I know there's actually nothing wrong, per se, with fancying 17-year-old boys when you're in your late forties. Germaine's bored us all amply on the subject, but I happen to think it's revolting. I'm not Anne Bancroft and, as I recall, we weren't supposed to find Mrs Robinson that sympathetic a character at the time, more a sozzled predator. Granted, that says more about society's view then, and probably now, of the inappropriateness of an older woman acting upon her sexual urges. That's not a view I share, but, you know, unless my pal's son were to write me a letter of intent and have it signed by two independent witnesses, I am going to assume I appeal to him, physically, about as much as his mother does. When I was that age and my parents' pals gave me the glad eye, I nearly puked on the spot. Those guys might as well have had two heads, so inconceivable, to me, was their sex appeal. I'm duty-bound, I'm ashamed to admit, that not much has changed since. A sixtysomething man asked me out recently, and I reacted as if he'd taken leave of his senses—that's how deluded I am. Yet not so deluded that I imagine for one second that my pal's son fancies me back.
But, I must stress, I do not want to have sex with my pal's son—yes, well, all right, if he could be given a magic pill afterwards that would guarantee he'd immediately completely forget what we'd done, then, OK, maybe. (I'd need one of those pills for my husband too, obviously, and maybe one for me while we're at it.) The problem lies in the fact that I've been hijacked by this desire—on paper I'd never dream of fancying a teenager. I don't want not to be able to look him in the eye, I don't want to be checking in the mirror before I pop around to have a cup of coffee with his mum in case he's there. Bloody hell, I'd never have got married if I could be bothered to put make-up on every day!

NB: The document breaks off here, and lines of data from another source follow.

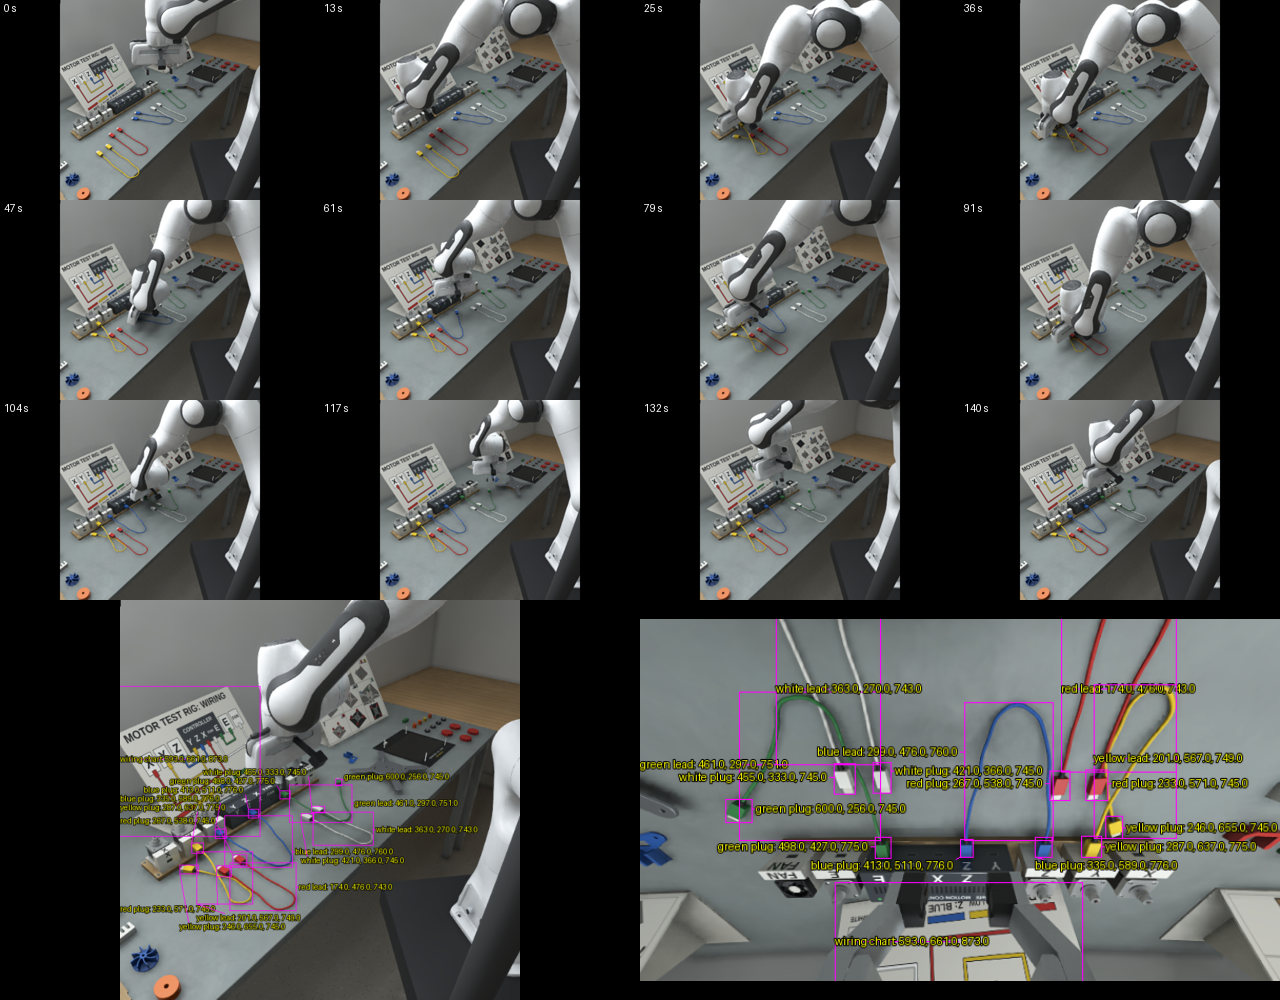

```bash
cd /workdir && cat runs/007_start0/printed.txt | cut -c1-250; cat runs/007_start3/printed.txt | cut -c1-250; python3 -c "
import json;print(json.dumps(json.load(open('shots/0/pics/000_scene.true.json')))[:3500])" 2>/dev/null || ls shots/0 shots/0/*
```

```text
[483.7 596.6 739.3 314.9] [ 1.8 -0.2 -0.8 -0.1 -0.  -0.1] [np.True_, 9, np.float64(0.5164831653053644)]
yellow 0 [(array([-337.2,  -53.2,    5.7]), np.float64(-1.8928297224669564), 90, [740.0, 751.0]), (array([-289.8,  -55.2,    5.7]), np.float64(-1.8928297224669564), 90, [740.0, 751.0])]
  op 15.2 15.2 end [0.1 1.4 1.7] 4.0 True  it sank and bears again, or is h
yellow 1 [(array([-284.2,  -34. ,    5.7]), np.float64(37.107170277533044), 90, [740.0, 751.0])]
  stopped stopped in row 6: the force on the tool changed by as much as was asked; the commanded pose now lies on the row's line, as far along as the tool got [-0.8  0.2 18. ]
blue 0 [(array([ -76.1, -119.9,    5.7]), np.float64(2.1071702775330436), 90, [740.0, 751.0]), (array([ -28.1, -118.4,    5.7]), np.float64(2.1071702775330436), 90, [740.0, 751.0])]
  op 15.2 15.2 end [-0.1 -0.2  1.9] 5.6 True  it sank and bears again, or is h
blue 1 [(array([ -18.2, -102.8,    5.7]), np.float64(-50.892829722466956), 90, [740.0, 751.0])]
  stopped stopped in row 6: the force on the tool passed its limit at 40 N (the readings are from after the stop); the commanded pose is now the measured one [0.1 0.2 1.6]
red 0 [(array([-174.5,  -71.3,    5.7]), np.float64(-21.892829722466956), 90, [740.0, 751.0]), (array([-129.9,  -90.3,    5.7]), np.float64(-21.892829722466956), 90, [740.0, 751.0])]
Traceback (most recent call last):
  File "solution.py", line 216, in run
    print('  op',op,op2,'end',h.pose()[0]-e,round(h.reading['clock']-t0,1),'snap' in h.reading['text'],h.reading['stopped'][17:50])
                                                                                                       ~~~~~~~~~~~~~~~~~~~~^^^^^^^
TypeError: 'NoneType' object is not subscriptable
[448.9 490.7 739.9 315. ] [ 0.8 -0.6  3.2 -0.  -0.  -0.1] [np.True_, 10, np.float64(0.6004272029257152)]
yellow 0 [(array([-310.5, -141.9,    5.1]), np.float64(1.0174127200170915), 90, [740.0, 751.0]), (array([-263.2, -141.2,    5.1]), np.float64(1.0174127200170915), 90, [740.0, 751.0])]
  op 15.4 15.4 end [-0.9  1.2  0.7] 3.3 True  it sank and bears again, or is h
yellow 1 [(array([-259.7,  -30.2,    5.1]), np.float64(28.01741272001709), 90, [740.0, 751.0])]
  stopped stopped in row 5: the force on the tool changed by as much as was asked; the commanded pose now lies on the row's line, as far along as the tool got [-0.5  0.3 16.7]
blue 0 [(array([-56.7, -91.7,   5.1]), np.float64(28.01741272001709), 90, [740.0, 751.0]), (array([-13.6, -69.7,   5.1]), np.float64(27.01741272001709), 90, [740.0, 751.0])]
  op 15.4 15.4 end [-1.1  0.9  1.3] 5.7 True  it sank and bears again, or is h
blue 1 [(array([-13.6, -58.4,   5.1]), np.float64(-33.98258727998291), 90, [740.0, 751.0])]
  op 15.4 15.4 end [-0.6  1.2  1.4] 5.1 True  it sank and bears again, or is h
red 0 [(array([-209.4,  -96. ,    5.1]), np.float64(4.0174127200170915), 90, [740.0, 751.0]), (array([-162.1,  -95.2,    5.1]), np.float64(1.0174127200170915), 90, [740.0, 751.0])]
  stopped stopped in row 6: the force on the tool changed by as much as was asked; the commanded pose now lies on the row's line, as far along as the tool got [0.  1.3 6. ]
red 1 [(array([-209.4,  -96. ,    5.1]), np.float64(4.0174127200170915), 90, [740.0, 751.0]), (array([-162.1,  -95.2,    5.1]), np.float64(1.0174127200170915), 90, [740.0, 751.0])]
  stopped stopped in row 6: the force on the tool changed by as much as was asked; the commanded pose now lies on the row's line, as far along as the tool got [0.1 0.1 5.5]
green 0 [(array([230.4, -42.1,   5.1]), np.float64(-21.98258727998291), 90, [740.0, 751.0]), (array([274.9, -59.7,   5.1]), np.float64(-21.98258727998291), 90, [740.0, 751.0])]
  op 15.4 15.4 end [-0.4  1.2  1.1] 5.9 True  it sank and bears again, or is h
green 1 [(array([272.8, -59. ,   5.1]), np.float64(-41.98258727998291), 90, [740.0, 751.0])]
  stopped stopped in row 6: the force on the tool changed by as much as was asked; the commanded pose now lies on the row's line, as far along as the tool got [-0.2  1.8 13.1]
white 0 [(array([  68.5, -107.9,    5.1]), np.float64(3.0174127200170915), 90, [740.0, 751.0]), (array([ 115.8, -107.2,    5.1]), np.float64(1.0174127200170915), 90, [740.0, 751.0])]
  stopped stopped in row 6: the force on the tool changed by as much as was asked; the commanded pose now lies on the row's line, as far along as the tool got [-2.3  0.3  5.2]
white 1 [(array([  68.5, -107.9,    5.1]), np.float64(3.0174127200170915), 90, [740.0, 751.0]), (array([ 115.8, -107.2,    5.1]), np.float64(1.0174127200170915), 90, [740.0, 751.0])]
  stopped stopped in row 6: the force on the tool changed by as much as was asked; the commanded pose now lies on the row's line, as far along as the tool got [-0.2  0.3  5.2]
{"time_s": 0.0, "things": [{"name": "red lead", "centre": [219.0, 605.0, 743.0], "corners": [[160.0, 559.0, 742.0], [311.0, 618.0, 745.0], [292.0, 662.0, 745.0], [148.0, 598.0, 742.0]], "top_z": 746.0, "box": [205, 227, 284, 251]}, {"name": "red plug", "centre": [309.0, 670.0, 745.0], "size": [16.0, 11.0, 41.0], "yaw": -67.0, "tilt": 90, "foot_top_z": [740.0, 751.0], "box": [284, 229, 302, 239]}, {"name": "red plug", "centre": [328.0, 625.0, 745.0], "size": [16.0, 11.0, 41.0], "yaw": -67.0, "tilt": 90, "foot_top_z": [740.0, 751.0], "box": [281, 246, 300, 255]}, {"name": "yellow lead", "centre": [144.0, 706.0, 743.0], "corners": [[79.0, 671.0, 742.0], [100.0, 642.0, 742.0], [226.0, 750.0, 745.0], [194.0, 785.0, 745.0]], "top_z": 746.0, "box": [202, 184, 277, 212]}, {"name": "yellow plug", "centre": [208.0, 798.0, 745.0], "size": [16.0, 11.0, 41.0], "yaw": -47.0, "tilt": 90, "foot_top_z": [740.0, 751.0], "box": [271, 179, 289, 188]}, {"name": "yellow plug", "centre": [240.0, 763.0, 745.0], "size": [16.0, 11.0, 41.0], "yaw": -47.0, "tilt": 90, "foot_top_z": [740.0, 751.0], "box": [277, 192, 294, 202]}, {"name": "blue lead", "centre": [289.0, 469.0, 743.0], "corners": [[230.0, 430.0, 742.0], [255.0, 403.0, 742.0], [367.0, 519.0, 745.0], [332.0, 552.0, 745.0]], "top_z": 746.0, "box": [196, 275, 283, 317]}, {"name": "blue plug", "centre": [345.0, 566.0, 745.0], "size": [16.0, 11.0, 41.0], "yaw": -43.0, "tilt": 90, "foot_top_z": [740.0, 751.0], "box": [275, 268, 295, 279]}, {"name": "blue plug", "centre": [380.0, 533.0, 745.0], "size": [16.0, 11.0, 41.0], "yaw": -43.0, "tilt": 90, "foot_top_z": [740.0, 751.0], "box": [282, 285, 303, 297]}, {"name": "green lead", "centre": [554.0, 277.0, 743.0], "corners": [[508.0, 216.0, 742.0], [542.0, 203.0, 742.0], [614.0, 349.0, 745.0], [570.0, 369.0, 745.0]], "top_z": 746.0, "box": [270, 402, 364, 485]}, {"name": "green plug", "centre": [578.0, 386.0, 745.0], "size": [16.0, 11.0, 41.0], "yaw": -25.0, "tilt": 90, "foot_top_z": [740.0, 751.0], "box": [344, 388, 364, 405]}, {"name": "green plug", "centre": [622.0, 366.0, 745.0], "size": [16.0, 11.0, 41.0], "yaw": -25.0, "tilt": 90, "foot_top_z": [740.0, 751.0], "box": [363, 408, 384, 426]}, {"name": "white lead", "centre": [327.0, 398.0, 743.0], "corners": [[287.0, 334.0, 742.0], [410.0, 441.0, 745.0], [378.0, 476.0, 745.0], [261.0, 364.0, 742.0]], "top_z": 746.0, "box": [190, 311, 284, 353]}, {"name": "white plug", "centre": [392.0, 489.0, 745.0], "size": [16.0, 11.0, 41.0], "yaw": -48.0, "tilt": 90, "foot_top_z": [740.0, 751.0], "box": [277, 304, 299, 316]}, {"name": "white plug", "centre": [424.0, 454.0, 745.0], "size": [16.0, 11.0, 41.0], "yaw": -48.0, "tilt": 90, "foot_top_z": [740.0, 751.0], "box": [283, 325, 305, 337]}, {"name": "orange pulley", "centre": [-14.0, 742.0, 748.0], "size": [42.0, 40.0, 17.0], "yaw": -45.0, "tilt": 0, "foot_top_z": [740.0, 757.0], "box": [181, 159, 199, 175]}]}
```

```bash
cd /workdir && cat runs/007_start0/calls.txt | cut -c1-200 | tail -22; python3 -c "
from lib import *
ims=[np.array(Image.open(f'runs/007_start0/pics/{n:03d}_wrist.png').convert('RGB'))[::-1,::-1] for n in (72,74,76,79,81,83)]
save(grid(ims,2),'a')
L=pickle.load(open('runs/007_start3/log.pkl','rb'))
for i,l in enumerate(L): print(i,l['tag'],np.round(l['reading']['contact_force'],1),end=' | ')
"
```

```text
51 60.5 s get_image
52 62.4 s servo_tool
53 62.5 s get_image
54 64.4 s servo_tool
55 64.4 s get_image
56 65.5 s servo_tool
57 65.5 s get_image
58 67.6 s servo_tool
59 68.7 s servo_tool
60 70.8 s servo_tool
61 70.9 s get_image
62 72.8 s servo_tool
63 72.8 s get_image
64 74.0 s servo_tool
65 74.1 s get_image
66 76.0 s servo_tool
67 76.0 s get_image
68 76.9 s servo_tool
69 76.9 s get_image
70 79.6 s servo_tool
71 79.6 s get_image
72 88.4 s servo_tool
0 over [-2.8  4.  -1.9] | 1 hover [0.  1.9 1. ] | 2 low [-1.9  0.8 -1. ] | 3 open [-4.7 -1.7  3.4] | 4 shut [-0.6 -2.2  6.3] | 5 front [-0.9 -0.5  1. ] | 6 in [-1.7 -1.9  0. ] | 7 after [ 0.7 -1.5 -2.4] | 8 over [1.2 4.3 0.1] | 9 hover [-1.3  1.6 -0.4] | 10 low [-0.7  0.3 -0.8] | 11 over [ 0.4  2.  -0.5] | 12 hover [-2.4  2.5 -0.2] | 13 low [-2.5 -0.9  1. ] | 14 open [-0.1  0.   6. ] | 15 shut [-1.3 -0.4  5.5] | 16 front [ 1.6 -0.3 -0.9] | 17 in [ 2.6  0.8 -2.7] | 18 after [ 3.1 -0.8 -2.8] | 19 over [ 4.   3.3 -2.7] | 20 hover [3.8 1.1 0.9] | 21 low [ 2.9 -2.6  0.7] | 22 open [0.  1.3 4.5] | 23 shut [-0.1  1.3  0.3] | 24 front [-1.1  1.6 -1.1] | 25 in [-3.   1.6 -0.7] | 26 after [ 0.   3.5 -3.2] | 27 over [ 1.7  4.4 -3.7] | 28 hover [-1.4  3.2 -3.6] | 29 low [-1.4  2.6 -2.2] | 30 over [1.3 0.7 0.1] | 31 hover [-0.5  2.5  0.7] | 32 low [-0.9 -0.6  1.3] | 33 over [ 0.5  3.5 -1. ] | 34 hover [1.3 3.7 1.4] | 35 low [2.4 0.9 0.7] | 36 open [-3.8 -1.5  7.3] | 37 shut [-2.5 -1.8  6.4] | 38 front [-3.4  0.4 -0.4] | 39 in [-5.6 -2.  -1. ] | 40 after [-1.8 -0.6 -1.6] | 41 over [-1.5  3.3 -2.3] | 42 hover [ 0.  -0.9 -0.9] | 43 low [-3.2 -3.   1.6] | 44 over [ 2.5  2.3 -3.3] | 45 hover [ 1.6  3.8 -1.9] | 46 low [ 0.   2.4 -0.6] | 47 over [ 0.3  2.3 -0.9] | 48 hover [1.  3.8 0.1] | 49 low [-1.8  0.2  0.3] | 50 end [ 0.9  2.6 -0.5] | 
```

However, one good thing has come out of it, out of this personal trial. For the first time in my life, I feel a soupçon of sympathy for all those old guys who have to conjure up repulsive images such as cold fried eggs covered in two-day-old jelly every time a crop-top-wearing-tiny-shorts-up-her-bum-tousled-hair lovely walks down the street. Having said that, I'm in control here—so unlike my parents' friends, I won't be trying to get my neighbour's son to sit on my lap. And that's pretty restrained of me, I think.